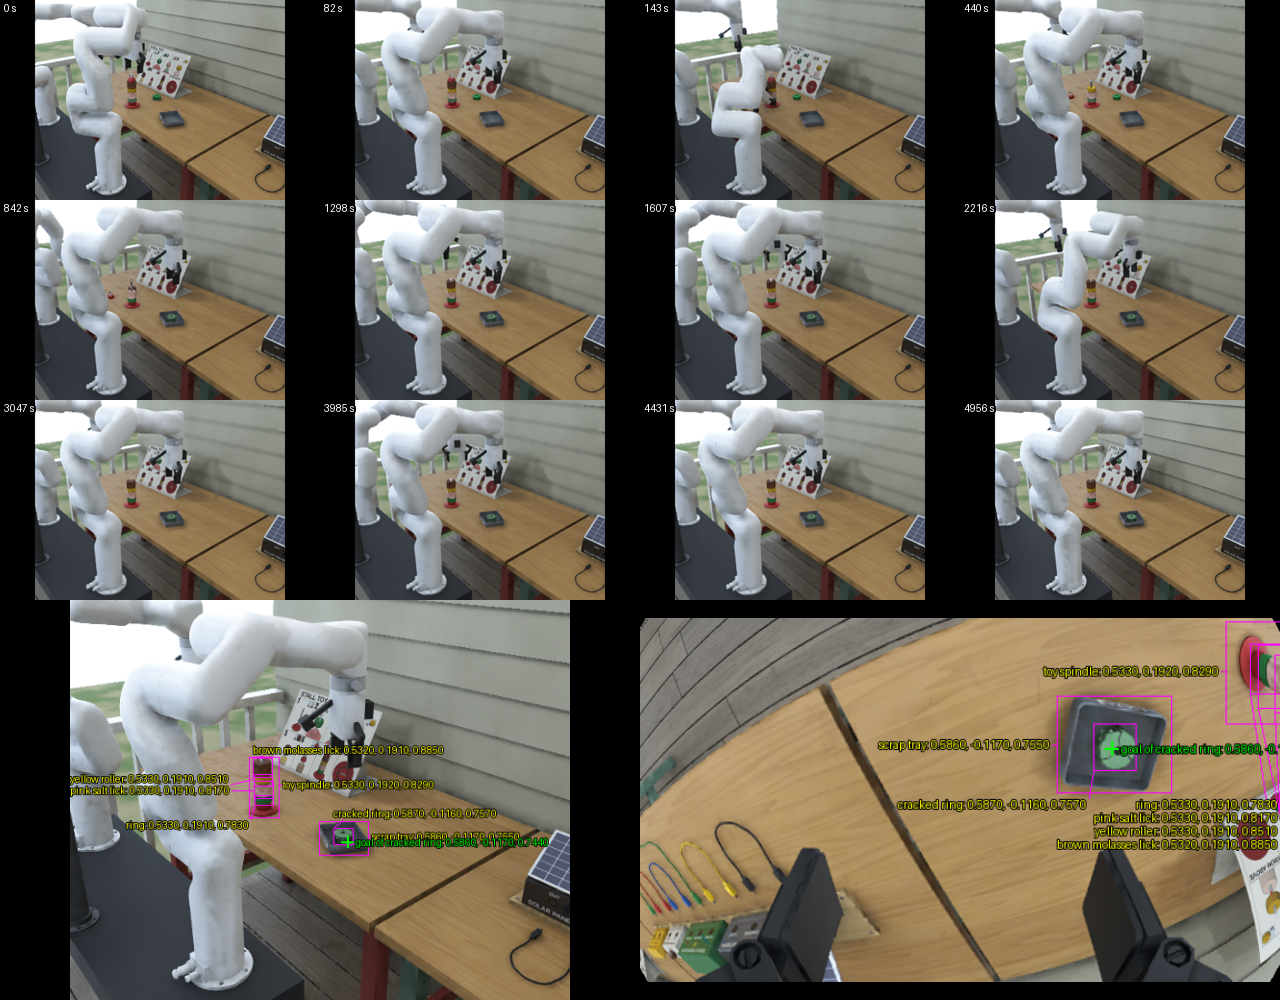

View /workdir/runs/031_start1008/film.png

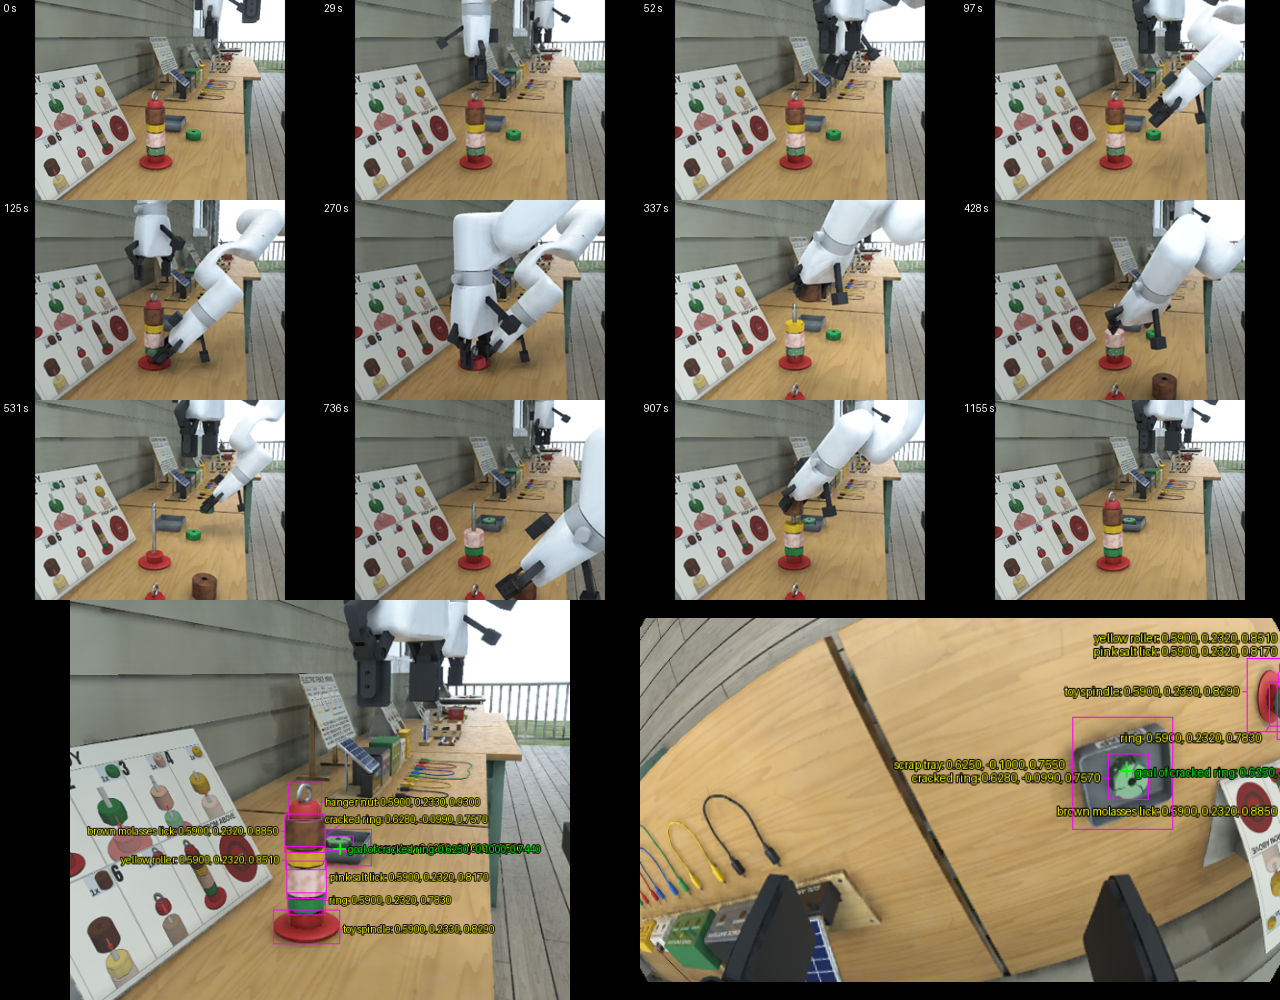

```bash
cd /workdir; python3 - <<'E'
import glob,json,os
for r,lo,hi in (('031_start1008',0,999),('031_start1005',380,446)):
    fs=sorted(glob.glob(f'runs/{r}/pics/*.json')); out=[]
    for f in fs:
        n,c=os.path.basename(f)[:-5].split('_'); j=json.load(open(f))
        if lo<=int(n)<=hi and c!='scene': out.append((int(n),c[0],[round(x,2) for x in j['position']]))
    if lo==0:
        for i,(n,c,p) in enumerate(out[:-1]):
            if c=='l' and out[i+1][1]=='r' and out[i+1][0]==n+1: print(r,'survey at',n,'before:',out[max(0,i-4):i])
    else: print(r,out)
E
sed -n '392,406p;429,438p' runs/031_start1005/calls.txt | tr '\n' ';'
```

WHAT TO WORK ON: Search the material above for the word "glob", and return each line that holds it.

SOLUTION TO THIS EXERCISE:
import glob,json,os
    fs=sorted(glob.glob(f'runs/{r}/pics/*.json')); out=[]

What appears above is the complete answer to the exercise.